Last Updated on 2025年8月7日 by 勝
目次
テレワークにかかる費用負担の考え方
テレワークを導入する際、会社と従業員の費用負担のルールを明確にすることは、トラブル防止のために非常に重要です。ここでは、主な費用項目と、それぞれの負担の考え方について解説します。
パソコン、周辺機器(初期費用)
- 考え方:業務のために必要なPCやモニター、ヘッドセットなどは、原則として会社が支給するのが一般的です。従業員の私物PCを使わせることもありますが、情報漏洩などのセキュリティリスクが高まるため、会社支給を推奨します。
- ポイント:
- オフィスで使用している備品をそのまま持ち帰って利用する、という方法も検討できます。

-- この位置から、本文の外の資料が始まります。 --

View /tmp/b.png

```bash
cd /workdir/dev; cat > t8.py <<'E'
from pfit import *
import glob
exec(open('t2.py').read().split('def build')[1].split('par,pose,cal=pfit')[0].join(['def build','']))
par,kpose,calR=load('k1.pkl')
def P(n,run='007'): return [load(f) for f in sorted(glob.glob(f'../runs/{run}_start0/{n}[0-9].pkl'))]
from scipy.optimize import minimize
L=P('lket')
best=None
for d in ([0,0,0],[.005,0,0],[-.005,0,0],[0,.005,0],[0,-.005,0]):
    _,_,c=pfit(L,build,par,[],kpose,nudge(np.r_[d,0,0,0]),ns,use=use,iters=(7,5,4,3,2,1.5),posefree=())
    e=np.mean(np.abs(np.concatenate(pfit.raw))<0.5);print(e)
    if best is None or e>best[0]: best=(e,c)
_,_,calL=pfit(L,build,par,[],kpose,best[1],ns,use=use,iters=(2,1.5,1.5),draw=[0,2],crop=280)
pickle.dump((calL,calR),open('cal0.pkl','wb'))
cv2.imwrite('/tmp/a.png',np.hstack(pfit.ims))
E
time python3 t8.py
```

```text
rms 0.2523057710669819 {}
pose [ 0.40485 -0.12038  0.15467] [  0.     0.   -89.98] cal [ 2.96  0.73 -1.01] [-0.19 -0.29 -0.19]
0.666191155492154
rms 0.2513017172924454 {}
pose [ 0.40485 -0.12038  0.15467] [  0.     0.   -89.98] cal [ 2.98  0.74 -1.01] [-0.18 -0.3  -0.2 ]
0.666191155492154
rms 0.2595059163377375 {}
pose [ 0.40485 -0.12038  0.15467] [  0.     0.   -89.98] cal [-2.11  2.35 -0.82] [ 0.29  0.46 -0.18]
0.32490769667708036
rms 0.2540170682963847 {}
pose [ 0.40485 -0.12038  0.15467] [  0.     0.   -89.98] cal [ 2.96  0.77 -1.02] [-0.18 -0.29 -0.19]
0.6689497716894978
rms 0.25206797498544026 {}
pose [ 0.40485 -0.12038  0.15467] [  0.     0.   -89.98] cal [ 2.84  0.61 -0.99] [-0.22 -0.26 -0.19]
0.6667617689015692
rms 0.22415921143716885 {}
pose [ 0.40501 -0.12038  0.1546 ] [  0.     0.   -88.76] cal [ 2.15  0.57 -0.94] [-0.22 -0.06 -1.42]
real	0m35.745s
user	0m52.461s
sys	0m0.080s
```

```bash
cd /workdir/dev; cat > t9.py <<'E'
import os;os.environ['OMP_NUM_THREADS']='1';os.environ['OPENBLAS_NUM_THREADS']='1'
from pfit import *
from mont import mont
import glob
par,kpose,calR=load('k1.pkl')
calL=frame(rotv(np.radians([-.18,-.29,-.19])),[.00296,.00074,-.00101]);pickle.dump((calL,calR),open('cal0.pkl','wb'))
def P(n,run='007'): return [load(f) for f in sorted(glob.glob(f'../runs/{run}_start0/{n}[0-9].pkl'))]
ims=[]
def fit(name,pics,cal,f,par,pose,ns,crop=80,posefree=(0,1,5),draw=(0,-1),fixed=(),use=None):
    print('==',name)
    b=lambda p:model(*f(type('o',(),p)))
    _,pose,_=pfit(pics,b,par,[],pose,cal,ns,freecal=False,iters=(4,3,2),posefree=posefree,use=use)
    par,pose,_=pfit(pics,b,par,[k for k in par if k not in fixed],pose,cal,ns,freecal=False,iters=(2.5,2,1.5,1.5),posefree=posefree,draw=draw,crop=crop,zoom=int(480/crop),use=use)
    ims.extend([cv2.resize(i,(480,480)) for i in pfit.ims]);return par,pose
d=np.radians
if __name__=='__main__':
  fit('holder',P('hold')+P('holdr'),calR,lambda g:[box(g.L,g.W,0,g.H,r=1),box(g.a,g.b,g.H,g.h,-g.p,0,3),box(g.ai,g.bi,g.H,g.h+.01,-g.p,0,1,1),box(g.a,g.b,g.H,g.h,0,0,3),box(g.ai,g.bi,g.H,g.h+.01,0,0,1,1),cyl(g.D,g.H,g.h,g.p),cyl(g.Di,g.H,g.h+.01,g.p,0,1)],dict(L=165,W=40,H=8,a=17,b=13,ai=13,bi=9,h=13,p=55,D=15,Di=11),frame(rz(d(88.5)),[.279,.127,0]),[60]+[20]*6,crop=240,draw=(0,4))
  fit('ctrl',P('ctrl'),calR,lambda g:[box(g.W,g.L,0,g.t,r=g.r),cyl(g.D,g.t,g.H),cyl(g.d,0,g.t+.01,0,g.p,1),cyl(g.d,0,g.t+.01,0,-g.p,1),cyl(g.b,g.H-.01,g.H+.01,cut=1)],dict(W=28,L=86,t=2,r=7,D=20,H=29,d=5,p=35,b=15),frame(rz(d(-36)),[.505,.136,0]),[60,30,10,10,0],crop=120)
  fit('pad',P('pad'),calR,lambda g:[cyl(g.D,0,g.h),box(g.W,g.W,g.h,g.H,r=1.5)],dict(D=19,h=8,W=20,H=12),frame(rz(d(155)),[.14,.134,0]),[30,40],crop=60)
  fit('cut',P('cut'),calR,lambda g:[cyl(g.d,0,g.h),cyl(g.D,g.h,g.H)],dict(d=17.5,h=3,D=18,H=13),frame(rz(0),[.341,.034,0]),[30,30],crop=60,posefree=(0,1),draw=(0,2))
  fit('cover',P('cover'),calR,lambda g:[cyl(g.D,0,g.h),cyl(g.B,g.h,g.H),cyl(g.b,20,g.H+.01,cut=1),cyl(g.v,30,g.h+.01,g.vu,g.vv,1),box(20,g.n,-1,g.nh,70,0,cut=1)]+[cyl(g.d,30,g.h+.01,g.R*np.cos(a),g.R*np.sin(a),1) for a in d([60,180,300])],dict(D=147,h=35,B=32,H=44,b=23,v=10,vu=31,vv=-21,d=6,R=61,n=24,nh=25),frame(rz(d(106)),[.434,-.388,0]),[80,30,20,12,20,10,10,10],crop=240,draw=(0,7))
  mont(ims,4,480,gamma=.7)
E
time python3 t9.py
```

- 会社が備品を支給することで、セキュリティ対策も一元管理できます。
通信費、電気代(ランニングコスト)
- 考え方:自宅のWi-Fi通信設備や照明器具、パソコン用の電源等を業務に使うことになります。普段は家にいない人が家にいることになるので、夏場のエアコンや冬場の暖房費は想定外に多くなるかもしれません。それらの費用を正確に算出しようとすれば計算が大変煩雑になります。そのため、多くの企業では、実費精算ではなく、これらの費用をまとめて「テレワーク手当」として定額を支給する方法を採用しています。この方法が、管理がシンプルで、従業員の公平感も保ちやすいからです。
- 手当の金額目安:通信費や電気代、燃料代など、業務で増加するコストを想定して算出します。
- 注意点:
- この手当は、給与として扱われる可能性が高いため、所得税や社会保険料の算定対象となることがあります。(要:税理士相談)
- 支給額を決定する際は、この点を踏まえて検討する必要があります。
3. 家具(机・椅子など)の費用
- 考え方:従業員が自宅にある家具を使用する場合は、特に会社からの費用負担は生じないケースが多いです。しかし、健康面への配慮から、オフィスチェアやデスクを会社が提供する、または購入費用の一部を補助する制度を設ける企業も増えています。
- ポイント:
- 従業員が快適に働ける環境を整えることは、生産性向上にもつながります。
4. 外部の作業場所を利用する費用
- 考え方:住宅環境あるいは個別事情によって、自宅で業務を行うのが困難な場合もあります。その場合、コワーキングスペースやサテライトオフィスなど、会社が指定する場所を業務のために利用することがありますが、その利用料は会社が負担するのが妥当です。
- ポイント:
- 事前に利用可能な場所や費用の上限などを明確に定めておきましょう。
5. 通勤手当
- 考え方:一時的臨時的なテレワークは別ですが、テレワークが通常体制になれば出社する日が減るため、通勤手当は見直す必要があります。定期券の支給を停止し、実際に出社した日のみの交通費を実費精算する方法が、最も公平で無駄がない方法です。
- ポイント:
- 就業規則に、テレワーク時の通勤手当に関する規定を明確に記載し、従業員に周知することが不可欠です。
ルール策定のポイント
テレワークにおける費用負担については、以下の点を就業規則に明記することが最も重要です。
- 費用負担の項目ごとに、会社と従業員の負担範囲を明確にする。
- ランニングコストは「テレワーク手当」として定額を支給する。
- 通勤手当は、テレワーク日数を考慮した実費精算に切り替える。
これらのルールを定めることで、従業員が安心してテレワークに取り組める環境を整えることができます。